В послании собору епископов Геннадий настаивал на том, чтобы с еретиками не «преть» о вере, не вступать в полемику. Необходимо, писал он, на соборе «о вере никаких речей с ними не плодити, только для того учинити собор, что их казнити — жечи да вешати». В словах Геннадия чувствуется горький опыт. Вероятно, не без влияния еретиков у многих и не относивших себя к еретичеству возник не только интерес к библейским текстам, но вместе с тем и критическое отношение к ним и вкус к спорам на религиозные темы.

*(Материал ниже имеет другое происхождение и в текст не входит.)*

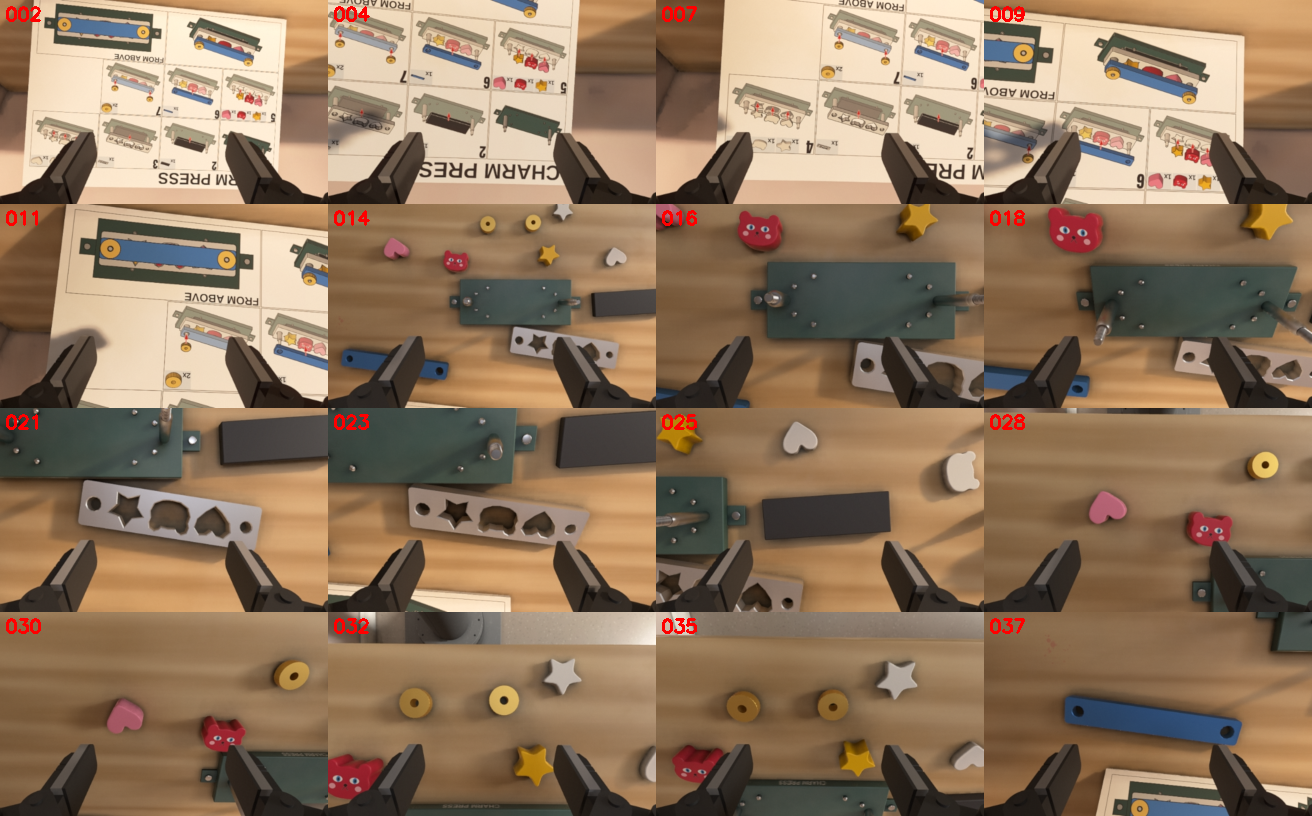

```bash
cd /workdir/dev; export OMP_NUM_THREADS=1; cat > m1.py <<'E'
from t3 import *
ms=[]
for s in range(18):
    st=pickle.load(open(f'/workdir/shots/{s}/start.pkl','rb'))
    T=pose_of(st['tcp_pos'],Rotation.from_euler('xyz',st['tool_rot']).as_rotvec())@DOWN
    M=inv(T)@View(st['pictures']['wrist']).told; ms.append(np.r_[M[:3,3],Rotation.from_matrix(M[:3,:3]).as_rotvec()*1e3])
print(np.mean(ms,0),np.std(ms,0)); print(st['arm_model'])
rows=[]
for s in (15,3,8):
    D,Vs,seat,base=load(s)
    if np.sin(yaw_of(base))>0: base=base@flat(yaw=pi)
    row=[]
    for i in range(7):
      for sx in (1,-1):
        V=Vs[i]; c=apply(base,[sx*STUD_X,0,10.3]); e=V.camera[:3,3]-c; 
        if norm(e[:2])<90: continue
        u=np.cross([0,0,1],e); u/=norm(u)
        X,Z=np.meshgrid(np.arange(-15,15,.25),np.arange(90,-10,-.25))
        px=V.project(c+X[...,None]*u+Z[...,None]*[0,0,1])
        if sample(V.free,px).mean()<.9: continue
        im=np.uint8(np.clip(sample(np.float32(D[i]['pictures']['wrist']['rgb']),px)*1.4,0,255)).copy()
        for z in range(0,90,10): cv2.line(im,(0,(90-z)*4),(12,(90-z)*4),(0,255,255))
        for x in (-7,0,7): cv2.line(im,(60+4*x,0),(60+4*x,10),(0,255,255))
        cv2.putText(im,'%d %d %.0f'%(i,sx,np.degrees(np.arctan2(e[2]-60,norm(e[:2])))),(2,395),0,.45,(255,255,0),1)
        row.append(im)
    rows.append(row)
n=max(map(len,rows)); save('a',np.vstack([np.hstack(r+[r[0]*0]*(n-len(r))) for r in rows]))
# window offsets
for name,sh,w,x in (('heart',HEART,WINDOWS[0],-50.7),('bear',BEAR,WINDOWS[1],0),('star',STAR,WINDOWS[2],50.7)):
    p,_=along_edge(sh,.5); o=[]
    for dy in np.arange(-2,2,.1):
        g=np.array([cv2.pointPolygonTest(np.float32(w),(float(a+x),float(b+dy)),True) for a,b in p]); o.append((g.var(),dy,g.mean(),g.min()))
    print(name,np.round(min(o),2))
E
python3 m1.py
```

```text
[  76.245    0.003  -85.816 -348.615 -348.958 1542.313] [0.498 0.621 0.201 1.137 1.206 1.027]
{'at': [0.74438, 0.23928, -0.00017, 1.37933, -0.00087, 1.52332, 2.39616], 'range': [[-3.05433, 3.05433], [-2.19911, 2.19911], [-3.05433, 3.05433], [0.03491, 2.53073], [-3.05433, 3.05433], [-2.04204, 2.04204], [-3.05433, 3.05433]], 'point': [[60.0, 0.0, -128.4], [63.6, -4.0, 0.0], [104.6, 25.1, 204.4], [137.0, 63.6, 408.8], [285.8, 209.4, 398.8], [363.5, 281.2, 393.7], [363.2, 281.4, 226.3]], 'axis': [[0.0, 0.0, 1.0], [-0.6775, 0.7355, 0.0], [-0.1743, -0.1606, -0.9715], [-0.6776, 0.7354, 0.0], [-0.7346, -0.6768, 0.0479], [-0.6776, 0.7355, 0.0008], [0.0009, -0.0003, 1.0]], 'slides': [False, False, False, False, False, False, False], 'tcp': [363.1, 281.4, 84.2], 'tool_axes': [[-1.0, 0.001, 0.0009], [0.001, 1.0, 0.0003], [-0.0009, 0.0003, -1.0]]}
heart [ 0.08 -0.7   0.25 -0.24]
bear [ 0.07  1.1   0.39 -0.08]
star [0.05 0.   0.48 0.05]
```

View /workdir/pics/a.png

Это были, конечно, схоластические споры, в которых обе стороны черпали свою аргументацию из одного и того же источника — библии. Любопытный образчик подобного спора приводит источник того времени — «Просветитель», сочинение ярого врага еретиков Иосифа Волоцкого. Предметом спора является место из книги Бытия, где речь идет о сотворении человека: «И сказал бог: сотворим человека по образу нашему, по подобию нашему…» (Быт. 1:26). Слова сотворим
, нашему стоят во множественном числе. По мнению научной библейской критики, это одно из многих мест в библии, где сохранились следы древнего еврейского политеизма. Кстати, то же самое можно сказать и о том слове, которое по-русски передано словом бог: в оригинале стоит также форма множественного числа элохим, которое точнее следовало бы перевести боги. Православные богословы толкуют это место как одно из доказательств троичности бога, еретики против этого возражали.Автор «Просветителя» рассуждает: «Егда восхоте бог сотвори Адама, рече: сотворим человека по образу нашему и подобию. Почто не рече: сотворю
, но сотворим? Того ради рече сотворим…, яко не едино лице божество есть, но трисоставно. А еже по образу, а не по образам — едино существо являет св. Троица. „Сотворим, рече, человека“. Кому глаголет? Не явственно ли есть, яко ко единородному сыну своему и Слову рече и Святому духу…».Защитникам церковного православия, видимо, не всегда удавалось уклониться от дискуссий, а при этом обычно обнаруживалось, что еретики лучше подготовлены к спору, более начитаны в богословской литературе. «Люди у нас простые, не имеют по обычным книгам говорити», — жалуется Геннадий в упомянутом выше послании.